The Jonang is a school of Indo-Tibetan Buddhism. Its origins in Tibet can be traced to the early 12th century master Yumo Mikyo Dorje. It became widely known through the work of the popular 14th century figure Dolpopa Sherab Gyaltsen. The Jonang school's main practice is the Kālacakra tantra (Wheel of Time Tantra), and they are widely known for their defense of the philosophy known as shentong ("empty of other").

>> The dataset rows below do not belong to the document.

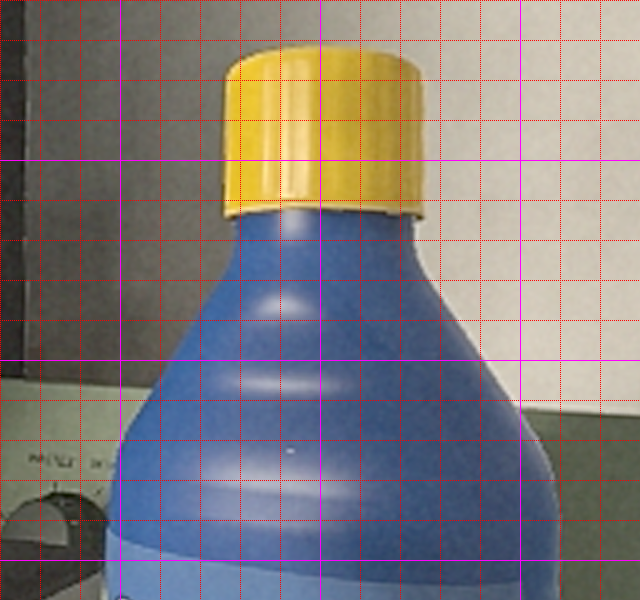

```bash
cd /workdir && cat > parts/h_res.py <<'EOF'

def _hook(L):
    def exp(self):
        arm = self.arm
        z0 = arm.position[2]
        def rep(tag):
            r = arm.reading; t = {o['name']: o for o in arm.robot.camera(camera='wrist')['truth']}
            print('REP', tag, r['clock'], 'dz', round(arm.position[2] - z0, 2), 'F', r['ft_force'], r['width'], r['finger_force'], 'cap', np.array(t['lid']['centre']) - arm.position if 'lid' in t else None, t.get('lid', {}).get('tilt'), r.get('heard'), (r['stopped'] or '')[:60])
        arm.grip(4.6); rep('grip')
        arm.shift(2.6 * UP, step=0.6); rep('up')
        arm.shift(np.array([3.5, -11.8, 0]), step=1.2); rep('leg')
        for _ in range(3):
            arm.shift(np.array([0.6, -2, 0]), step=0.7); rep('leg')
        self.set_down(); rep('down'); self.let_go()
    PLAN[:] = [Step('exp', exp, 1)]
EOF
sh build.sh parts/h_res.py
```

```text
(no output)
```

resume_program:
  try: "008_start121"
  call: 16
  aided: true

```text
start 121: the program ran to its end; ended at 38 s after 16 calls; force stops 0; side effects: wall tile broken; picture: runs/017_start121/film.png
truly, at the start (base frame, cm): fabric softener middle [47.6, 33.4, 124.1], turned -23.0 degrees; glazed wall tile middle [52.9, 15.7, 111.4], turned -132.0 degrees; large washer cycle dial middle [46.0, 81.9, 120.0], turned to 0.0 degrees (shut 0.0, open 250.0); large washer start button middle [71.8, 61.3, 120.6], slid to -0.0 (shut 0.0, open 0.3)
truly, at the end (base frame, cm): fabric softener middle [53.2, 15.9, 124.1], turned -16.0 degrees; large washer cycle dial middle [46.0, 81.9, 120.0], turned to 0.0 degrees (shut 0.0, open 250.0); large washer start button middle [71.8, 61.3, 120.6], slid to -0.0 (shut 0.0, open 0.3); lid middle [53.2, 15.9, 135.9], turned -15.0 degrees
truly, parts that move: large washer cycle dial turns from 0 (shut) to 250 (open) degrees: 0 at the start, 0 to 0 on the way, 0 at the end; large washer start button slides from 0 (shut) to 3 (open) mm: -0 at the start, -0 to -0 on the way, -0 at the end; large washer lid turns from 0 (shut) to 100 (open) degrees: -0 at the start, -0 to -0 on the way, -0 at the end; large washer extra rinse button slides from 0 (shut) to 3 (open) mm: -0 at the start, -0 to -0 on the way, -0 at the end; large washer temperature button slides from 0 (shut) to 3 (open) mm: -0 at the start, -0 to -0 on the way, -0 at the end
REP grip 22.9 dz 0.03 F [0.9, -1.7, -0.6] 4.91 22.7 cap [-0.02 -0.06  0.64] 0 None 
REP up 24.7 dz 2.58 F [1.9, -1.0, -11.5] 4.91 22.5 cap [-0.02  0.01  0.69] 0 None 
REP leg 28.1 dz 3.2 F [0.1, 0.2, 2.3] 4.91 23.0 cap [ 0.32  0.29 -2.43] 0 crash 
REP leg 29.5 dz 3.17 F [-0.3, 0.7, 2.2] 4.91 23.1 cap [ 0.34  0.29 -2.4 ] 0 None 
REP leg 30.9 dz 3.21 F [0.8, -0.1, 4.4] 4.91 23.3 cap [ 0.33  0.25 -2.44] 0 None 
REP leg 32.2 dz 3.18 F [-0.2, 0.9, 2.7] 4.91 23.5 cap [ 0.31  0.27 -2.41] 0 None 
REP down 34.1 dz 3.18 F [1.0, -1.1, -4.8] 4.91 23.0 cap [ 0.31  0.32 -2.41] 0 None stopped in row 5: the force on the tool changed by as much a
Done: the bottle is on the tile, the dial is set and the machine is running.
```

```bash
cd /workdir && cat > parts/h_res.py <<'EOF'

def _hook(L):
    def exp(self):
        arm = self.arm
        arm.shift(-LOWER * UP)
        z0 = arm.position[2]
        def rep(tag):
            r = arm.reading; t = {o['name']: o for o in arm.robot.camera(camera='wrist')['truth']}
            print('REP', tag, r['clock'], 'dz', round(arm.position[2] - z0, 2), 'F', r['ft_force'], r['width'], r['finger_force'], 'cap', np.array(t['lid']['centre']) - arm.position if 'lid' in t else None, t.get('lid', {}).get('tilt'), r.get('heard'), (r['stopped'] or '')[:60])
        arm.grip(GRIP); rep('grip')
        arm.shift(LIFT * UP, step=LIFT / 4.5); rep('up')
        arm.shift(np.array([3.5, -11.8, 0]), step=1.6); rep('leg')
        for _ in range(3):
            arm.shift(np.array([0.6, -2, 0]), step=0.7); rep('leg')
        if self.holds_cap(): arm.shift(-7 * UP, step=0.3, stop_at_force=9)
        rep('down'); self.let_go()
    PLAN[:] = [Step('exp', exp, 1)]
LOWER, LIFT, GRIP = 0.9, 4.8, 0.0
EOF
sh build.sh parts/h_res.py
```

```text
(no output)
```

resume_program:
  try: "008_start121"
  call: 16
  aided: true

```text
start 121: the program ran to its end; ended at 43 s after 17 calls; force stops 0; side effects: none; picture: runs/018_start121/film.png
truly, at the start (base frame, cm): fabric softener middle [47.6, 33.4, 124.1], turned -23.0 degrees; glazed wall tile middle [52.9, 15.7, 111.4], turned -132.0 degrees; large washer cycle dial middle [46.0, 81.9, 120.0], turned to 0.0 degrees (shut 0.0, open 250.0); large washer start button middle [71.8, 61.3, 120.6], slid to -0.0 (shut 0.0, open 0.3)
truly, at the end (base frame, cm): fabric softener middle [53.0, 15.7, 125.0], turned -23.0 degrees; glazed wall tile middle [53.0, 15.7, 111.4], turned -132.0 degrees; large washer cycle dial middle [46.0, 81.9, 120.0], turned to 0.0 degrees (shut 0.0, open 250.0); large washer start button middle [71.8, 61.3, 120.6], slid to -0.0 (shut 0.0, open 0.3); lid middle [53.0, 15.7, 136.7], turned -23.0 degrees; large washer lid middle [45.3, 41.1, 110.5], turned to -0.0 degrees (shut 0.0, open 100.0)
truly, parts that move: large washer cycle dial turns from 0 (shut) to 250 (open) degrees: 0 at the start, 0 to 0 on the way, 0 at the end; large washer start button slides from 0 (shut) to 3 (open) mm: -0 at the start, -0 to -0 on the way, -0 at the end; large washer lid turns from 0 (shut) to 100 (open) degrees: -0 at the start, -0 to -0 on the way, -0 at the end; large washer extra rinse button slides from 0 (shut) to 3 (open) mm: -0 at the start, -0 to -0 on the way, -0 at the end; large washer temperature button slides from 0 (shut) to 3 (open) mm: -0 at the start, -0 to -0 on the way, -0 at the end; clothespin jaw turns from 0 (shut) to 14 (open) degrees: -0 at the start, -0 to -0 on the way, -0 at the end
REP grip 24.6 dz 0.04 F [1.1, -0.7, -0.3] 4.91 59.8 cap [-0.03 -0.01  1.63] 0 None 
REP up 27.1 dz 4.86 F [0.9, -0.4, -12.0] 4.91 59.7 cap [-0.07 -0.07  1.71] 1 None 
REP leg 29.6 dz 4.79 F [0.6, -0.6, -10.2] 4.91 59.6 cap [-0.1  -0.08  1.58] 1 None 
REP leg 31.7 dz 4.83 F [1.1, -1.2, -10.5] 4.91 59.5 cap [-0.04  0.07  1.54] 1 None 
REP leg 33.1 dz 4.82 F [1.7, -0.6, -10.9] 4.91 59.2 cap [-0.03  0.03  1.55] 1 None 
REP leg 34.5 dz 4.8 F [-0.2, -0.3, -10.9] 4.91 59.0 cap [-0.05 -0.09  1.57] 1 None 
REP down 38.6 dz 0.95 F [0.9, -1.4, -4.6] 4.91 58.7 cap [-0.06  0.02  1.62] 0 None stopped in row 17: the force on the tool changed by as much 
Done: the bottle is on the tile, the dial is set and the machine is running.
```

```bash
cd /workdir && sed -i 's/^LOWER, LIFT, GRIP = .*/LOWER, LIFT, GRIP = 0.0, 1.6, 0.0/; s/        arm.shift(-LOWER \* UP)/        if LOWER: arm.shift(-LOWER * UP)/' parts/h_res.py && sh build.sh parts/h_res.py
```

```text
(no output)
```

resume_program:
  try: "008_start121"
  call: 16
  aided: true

After a period of influence, the Jonang tradition suffered a series of reversals, partly due to its suppression by the politically dominant Gelug school under the Fifth Dalai Lama in the 17th century. Jonang did survive in Amdo, from which they eventually re-established themselves in other regions like Golok, Nakhi, and Kham. They have continued practicing uninterrupted to this day. An estimated 5,000 monks and nuns of the Jonang tradition practice today in these areas. However, their teachings were limited to these regions until the Rimé movement of the 19th century encouraged the study of non-Gelug traditions of Tibetan Buddhism.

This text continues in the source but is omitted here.